На окне стоит цветок. Он покрыт яркими малиновыми колокольчиками, крупными и тяжелыми. Они свисают вниз, и кажется, могут зазвенеть, как колокола. Они горят, будто внутри каждого цветка светится маленькая лампочка.
— Вот это да! Слушай, Валентина, такого не бывает.
— А вот бывает. Видишь, Юра? Он в один день зацвел. Еще вчера не было ни одного цветка. Представляешь?
Она погладила ладонью осторожно цветок. И он тоже дотронулся до бархатистого колокольчика. Он был прохладный. Символ, примета, надежда.
— Садись, Юра, я колбасу пожарю. Нам на мясные талоны колбасу дают, вчера взяла.
Бабка Михална молча смотрела на Юру. Она шила что-то пестрое, на краю стола лежали лоскуты, длинные ножницы.

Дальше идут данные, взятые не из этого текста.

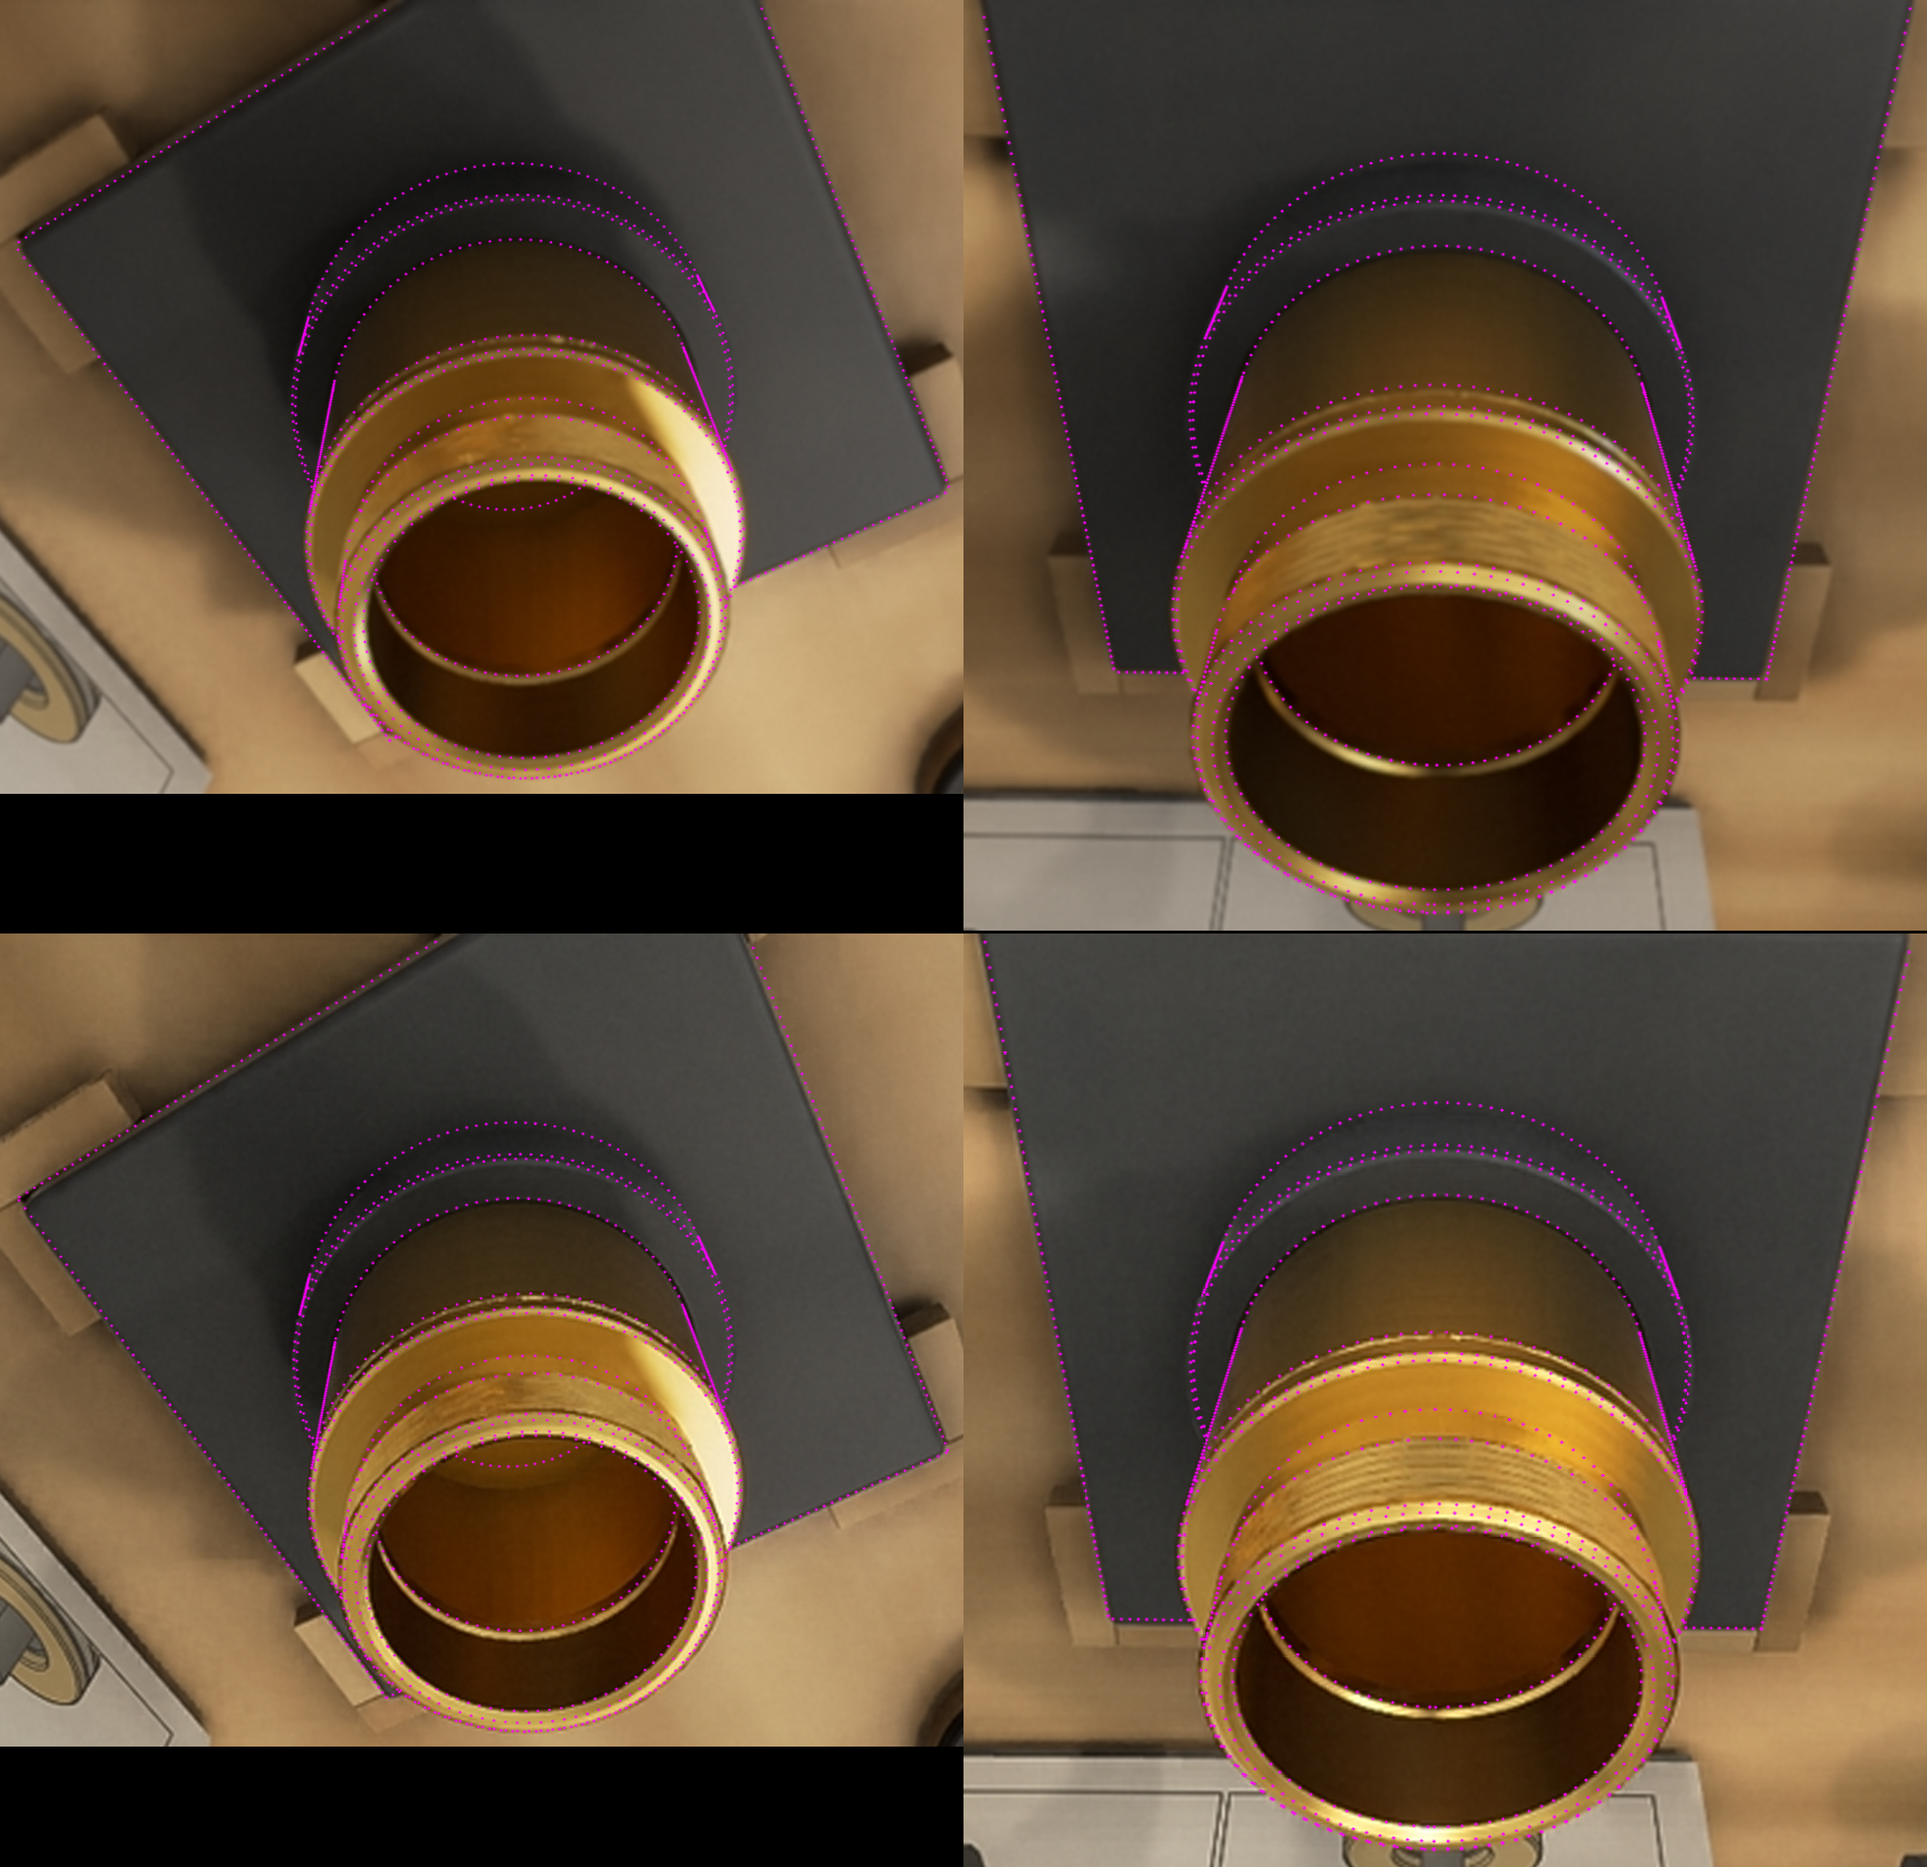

Юра, сам не зная, как созрело решение, шагнул, схватил ножницы и срезал цветок под самый корень. Сочный стебель хрустнул под ножницами, в горшке остался торчать коротенький зеленый огрызок. Цветок Юра держал в руке.
Валентина схватилась за щеки.
— Ты что? Ты зачем? Я так берегла его!
Он молчал. Как объяснить ей? Он и сам себе не мог ничего объяснить.
Бабка бросила шить, смотрела на Юру, на Валентину, потом сказала:
— Не поймешь ничего. — И снова застучала швейной машинкой, быстро и сердито завертела ручку.
Юра взял с этажерки толстый словарь, открыл посредине, положил срезанный цветок между страницами.
— Вот так, Валентина. Пусть лучше сохранится таким, чем завянет и облетит. Поняла?